VIRD: Immersive Match Video Analysis for High-Performance Badminton Coaching

VIRD: Immersive Match Video Analysis for High-Performance Badminton Coaching

Lin T, Aouididi A, Zhu-Tian C, Beyer J, Pfister H, and Wang J.

IEEE Transactions on Visualization and Computer Graphics (IEEE VIS), 2023.

Badminton is a fast-paced sport that requires a strategic combination of spatial, temporal, and technical tactics. To gain a competitive edge at high-level competitions, badminton professionals frequently analyze match videos to gain insights and develop game strategies. However, the current process for analyzing matches is time-consuming and relies heavily on manual note-taking, due to the lack of automatic data collection and appropriate visualization tools. As a result, there is a gap in effectively analyzing matches and communicating insights among badminton coaches and players. This work proposes an end-to-end immersive match analysis pipeline designed in close collaboration with badminton professionals, including Olympic and national coaches and players. We present VIRD, a VR Bird (i.e., shuttle) immersive analysis tool, that supports interactive badminton game analysis in an immersive environment based on 3D reconstructed game views of the match video. We propose a top-down analytic workflow that allows users to seamlessly move from a high-level match overview to a detailed game view of individual rallies and shots, using situated 3D visualizations and video. We collect 3D spatial and dynamic shot data and player poses with computer vision models and visualize them in VR. Through immersive visualizations, coaches can interactively analyze situated spatial data (player positions, poses, and shot trajectories) with flexible viewpoints while navigating between shots and rallies effectively with embodied interaction. We evaluated the usefulness of VIRD with Olympic and national-level coaches and players in real matches. Results show that immersive analytics supports effective badminton match analysis with reduced context-switching costs and enhances spatial understanding with a high sense of presence.

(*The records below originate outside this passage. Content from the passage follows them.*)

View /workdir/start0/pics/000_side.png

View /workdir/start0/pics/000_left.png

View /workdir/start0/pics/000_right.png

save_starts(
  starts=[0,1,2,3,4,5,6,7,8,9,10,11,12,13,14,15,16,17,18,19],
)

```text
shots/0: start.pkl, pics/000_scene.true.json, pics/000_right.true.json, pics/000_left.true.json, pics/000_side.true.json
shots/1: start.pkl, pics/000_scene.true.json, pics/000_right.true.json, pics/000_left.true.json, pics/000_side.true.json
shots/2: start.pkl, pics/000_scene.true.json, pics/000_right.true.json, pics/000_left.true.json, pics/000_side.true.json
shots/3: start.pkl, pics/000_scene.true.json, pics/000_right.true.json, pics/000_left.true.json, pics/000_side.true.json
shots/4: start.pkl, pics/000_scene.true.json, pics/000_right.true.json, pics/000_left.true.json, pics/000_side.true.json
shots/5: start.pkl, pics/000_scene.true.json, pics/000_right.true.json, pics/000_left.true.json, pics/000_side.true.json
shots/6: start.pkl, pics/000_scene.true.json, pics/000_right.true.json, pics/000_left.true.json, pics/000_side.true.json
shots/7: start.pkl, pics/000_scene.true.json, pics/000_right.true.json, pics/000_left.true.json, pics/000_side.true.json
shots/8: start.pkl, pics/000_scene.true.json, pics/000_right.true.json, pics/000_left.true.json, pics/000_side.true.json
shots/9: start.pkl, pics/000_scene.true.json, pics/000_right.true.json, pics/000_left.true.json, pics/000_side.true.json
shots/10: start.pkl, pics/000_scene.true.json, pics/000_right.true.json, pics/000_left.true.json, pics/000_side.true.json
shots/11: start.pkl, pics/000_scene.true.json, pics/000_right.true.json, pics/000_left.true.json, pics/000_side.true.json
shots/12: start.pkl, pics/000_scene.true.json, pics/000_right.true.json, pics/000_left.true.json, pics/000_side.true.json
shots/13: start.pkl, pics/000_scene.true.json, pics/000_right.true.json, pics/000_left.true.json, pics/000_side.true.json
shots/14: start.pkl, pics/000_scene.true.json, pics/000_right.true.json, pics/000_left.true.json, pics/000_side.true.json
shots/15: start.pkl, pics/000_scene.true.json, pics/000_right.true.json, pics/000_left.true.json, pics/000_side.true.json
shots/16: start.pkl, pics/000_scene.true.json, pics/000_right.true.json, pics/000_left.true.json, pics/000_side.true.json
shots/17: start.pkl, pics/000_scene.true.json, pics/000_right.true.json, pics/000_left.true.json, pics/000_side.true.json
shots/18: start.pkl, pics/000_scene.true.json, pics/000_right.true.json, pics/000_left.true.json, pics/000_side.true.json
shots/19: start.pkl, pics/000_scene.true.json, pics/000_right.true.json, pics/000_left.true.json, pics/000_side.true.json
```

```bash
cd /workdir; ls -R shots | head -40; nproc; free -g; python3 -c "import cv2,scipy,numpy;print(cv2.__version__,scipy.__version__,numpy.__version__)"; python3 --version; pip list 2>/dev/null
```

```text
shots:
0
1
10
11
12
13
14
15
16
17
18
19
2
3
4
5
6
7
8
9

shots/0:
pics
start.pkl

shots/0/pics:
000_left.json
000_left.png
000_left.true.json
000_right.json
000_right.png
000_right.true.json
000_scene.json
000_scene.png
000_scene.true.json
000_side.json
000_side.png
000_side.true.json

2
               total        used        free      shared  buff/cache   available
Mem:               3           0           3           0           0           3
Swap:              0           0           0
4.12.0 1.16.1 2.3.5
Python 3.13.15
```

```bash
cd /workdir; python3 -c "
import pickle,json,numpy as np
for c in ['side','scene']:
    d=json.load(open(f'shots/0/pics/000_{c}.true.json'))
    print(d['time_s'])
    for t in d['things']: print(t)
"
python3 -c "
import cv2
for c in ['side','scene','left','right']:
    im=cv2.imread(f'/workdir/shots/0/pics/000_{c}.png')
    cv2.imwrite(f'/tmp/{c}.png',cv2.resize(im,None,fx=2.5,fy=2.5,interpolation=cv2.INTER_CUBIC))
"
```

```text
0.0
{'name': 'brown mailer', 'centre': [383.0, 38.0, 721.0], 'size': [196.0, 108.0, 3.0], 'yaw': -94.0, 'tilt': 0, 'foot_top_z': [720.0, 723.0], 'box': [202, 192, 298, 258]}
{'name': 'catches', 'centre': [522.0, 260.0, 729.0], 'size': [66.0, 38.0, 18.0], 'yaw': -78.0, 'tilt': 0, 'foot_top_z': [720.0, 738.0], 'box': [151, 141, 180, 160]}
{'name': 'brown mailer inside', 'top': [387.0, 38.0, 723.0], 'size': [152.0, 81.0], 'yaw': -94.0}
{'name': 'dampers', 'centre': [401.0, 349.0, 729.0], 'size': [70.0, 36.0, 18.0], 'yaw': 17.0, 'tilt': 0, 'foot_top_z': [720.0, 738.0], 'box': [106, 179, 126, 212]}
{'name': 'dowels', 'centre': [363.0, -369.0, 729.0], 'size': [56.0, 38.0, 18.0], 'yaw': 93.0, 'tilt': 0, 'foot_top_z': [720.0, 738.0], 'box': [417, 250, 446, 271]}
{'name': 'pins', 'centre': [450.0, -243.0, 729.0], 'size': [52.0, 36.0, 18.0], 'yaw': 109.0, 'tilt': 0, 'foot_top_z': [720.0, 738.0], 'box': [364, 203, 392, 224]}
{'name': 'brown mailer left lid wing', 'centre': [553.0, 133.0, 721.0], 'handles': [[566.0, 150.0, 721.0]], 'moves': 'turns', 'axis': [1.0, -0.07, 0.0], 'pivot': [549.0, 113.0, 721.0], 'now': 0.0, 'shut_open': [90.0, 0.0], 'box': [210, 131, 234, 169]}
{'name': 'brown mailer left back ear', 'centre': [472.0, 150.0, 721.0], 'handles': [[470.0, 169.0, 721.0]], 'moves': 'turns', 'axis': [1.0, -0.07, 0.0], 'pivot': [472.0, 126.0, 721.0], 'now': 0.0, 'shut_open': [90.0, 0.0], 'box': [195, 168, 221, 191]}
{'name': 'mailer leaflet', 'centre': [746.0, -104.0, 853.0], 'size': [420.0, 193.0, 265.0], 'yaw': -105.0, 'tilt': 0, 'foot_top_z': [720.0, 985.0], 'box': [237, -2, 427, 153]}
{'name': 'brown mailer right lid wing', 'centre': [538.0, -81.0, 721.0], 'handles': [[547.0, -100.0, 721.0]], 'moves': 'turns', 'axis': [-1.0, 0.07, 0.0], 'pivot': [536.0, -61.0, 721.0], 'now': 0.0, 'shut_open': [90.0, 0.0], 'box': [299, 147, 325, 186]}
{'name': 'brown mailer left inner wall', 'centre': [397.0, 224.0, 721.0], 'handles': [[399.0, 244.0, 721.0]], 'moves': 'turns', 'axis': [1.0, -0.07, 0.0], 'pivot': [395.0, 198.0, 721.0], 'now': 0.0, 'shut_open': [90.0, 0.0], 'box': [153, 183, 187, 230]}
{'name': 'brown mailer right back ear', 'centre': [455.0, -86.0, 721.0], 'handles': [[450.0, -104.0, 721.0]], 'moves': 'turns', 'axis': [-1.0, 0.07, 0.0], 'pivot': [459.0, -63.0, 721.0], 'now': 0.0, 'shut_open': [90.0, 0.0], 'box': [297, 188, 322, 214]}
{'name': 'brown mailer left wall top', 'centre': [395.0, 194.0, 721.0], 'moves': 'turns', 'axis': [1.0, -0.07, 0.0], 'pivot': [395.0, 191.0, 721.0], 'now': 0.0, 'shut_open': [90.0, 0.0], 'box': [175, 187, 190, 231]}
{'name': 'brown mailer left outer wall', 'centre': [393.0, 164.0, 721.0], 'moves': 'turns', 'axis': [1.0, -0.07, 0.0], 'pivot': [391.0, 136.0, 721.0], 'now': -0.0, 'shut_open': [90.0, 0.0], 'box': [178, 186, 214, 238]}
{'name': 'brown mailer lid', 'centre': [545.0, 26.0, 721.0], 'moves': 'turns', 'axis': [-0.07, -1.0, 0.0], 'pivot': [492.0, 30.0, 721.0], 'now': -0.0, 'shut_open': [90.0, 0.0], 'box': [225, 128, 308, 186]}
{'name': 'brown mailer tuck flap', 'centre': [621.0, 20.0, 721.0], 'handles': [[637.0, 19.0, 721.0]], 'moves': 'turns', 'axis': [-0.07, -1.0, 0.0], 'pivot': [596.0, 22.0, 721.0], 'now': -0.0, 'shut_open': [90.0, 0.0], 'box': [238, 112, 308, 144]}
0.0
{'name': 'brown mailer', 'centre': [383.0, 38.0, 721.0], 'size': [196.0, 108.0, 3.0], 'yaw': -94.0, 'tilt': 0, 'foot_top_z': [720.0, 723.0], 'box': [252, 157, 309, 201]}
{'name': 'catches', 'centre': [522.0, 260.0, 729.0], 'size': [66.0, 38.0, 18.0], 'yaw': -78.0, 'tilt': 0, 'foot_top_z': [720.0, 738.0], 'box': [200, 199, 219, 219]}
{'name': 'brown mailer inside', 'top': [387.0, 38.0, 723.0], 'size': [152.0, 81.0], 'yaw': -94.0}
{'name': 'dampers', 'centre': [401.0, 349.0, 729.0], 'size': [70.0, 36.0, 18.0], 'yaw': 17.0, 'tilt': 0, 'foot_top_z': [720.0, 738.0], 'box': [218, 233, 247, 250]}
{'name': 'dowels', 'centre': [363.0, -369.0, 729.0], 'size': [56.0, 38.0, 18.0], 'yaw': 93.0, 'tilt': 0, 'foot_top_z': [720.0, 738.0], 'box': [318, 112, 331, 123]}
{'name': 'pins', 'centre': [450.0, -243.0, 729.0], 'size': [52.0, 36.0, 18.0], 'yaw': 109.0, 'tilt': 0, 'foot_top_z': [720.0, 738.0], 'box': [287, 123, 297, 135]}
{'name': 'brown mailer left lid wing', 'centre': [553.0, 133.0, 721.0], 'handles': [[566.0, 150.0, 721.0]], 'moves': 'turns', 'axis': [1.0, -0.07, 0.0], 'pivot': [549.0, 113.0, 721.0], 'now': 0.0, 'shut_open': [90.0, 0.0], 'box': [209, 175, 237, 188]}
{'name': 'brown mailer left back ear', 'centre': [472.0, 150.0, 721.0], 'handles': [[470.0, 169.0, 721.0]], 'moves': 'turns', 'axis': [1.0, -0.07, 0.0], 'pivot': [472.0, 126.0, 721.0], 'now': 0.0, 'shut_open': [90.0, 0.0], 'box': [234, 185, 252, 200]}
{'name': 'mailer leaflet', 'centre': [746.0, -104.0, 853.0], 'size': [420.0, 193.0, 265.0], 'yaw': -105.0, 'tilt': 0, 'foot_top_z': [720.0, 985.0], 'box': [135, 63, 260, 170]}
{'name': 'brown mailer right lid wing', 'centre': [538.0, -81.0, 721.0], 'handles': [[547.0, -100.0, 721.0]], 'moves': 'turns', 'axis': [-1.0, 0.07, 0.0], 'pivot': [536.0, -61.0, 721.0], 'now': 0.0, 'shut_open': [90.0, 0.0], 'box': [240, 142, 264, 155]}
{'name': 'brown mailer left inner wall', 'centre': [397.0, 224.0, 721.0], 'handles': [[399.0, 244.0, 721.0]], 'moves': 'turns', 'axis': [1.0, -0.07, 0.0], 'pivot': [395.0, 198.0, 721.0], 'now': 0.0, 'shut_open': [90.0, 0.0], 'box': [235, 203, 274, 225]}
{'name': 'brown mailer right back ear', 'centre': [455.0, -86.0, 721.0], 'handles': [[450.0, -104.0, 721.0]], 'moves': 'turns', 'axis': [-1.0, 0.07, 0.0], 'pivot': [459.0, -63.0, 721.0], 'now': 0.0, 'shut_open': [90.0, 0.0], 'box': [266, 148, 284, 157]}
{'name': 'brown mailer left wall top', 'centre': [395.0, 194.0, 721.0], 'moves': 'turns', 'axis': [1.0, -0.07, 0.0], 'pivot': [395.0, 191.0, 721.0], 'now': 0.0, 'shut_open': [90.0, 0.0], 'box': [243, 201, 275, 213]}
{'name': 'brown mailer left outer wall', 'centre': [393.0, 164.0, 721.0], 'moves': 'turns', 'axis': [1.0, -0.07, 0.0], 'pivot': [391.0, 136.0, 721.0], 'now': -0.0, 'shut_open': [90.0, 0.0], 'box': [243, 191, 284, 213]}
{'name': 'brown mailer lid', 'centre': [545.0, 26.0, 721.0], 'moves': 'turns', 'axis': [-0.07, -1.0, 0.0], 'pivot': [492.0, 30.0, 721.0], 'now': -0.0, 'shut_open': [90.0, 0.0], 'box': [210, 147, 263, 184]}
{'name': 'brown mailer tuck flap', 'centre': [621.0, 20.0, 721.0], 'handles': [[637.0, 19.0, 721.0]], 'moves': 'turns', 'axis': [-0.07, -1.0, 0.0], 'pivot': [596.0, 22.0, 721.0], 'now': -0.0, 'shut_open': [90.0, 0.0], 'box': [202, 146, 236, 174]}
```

This work is supported by Adobe Research, NSF grants III-2107328 and IIS-1901030. We are grateful for the invaluable support of Andy Chong, Daphne Chang, Kai-Hsin Chang, Justin Ma, Hsiao-Ma Pai, Pashupati Paneru, Raju Rai, Rena Wang, Paul Liu, and Toby Ng. Their dedication to advancing badminton has significantly inspired and contributed to this project. We thank the reviewers for their valuable comments.